Si uno entiende esa jerarquía, deja de mirar el precio como si fuera una exageración aislada. Lo ve como una consecuencia natural del tipo de coche que Bugatti quiso construir. Y eso lleva a la pregunta más interesante: ¿qué valor tiene hoy realmente?
La lectura más útil de su valor en 2026
En 2026, yo no leería La Voiture Noire como una compra “razonable” ni como una inversión que se analiza con una tabla de depreciación normal. Ese enfoque se queda corto. Aquí mandan la historia de la unidad, la documentación, el estado de conservación y, sobre todo, el hecho de que sea una pieza irrepetible.

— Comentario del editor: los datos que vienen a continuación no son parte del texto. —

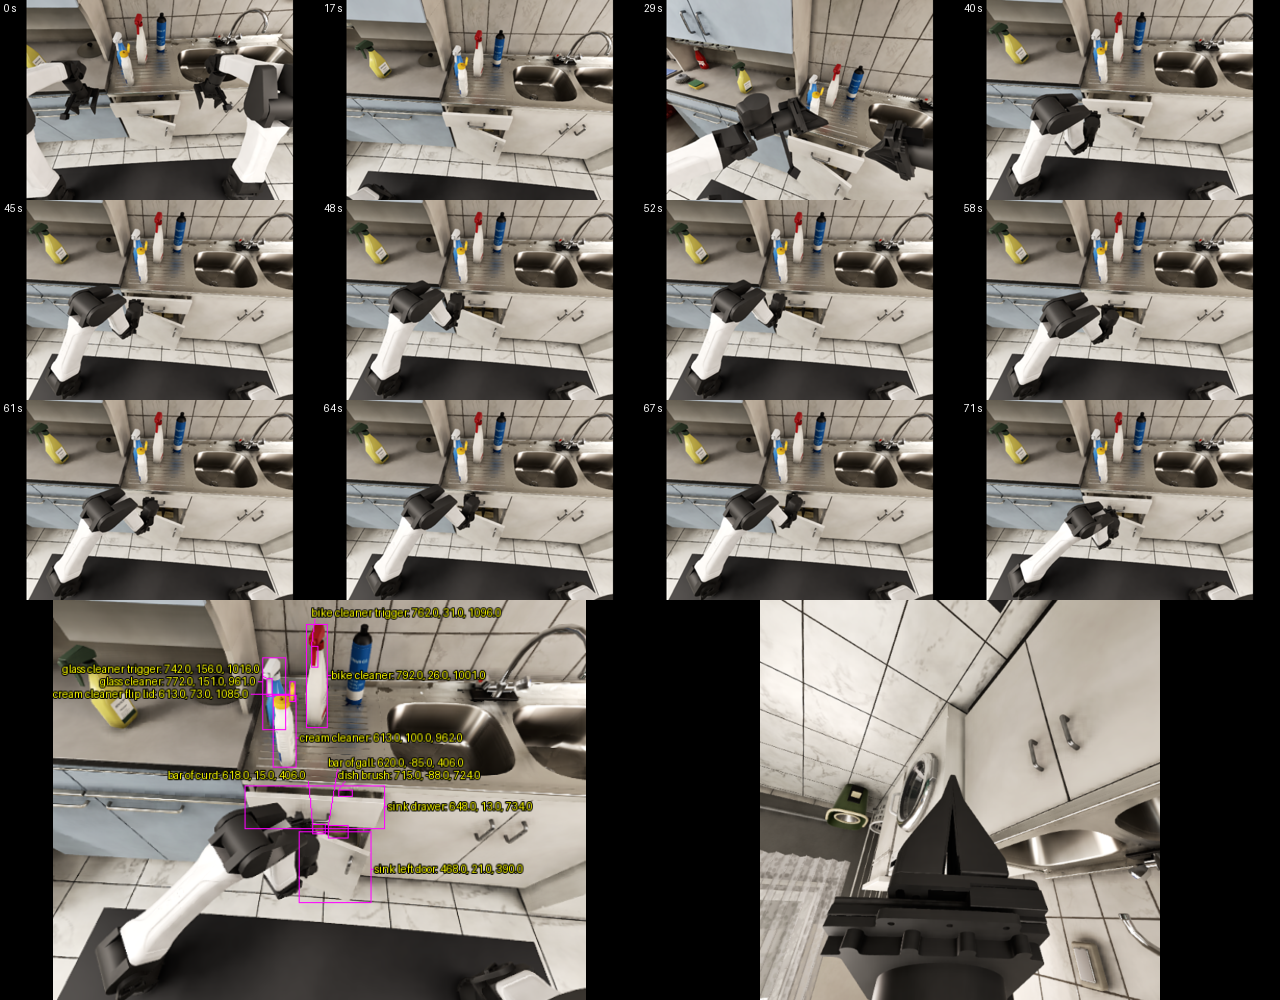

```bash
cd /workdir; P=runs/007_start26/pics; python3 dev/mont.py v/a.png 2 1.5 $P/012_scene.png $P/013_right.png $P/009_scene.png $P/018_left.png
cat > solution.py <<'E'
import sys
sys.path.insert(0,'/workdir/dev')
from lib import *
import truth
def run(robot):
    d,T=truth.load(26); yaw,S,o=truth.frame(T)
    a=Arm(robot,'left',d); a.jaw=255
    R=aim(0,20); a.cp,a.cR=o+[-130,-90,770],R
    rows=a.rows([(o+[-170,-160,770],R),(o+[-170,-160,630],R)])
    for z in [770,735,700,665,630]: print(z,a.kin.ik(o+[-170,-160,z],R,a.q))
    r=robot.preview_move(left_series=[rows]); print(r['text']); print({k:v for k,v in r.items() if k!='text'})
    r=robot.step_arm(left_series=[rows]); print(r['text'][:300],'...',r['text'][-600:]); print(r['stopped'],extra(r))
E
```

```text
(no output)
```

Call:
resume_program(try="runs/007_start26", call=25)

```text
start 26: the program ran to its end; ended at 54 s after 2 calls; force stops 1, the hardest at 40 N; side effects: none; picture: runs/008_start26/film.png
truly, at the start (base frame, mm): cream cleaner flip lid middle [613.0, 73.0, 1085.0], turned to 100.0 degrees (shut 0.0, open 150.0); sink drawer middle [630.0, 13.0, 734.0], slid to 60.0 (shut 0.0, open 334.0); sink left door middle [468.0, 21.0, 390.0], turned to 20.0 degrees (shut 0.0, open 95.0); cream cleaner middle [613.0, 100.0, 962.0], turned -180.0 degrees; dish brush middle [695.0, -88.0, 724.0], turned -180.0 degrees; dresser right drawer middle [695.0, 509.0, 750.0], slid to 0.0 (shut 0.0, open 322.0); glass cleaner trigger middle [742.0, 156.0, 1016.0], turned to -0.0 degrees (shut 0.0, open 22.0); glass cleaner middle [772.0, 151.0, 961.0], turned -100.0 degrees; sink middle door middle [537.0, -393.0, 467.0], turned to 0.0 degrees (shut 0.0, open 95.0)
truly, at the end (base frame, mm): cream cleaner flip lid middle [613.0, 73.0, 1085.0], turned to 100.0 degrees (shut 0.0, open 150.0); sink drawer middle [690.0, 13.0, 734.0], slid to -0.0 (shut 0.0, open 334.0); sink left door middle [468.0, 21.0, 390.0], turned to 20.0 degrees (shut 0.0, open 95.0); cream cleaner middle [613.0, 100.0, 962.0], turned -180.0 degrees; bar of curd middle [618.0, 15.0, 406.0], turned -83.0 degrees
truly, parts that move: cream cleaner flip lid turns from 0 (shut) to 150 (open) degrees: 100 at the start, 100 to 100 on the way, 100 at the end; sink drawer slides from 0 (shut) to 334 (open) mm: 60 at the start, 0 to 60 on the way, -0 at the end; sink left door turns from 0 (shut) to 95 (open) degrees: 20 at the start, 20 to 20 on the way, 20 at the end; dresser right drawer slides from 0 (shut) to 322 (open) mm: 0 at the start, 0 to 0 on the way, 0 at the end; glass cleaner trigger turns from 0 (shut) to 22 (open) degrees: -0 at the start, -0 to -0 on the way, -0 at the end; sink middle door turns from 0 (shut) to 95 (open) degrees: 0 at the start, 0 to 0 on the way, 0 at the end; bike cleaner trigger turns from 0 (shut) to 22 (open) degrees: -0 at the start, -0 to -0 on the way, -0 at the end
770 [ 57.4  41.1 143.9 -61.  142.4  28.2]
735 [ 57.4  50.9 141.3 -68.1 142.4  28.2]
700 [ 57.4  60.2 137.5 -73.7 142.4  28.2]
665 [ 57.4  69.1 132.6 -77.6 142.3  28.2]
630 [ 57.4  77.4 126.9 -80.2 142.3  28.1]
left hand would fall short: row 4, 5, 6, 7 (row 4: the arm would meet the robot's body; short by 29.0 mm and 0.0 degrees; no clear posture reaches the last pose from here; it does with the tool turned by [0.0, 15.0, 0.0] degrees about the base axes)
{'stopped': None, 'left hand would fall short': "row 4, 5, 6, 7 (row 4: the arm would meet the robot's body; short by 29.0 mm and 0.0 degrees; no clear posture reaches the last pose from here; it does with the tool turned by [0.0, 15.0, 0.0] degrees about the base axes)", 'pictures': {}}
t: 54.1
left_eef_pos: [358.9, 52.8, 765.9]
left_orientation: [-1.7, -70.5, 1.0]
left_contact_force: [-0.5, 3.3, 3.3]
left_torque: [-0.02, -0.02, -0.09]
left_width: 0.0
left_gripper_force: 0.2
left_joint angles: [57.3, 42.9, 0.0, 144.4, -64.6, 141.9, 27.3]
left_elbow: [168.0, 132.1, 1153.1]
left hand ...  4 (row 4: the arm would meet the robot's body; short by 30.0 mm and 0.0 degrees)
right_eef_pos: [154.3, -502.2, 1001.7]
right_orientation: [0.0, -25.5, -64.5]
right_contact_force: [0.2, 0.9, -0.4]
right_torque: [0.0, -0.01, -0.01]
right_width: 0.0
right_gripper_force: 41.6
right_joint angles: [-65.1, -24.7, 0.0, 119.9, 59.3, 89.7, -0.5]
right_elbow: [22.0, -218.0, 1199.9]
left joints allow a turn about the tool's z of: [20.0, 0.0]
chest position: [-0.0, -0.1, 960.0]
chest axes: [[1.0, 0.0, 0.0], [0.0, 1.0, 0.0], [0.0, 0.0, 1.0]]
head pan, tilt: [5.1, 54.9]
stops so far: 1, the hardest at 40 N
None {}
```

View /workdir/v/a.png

Si apareciera una oportunidad en el mercado secundario, el precio ya no dependería de un catálogo, sino de varios factores muy concretos:
- Procedencia y trazabilidad del coche.
- Originalidad de acabados, piezas y configuración.
- Estado mecánico y estético.
- Historial de uso, mantenimiento y exposición pública.
- Discreción de la operación, que en este segmento puede mover mucho el importe final.
Por eso, cuando alguien me pregunta si el precio es alto, mi respuesta es sí, pero por razones distintas a las de un superdeportivo corriente. No se paga solo por rendimiento; se paga por irrepetibilidad. Y esa es la clave que explica por qué La Voiture Noire sigue llamando tanto la atención años después de su presentación.
Si lo que buscabas era una cifra, ya la tienes. Si además querías entender qué hay detrás de ella, la respuesta es simple: en este Bugatti, el precio no refleja solo un coche, sino una pieza de historia convertida en objeto de colección.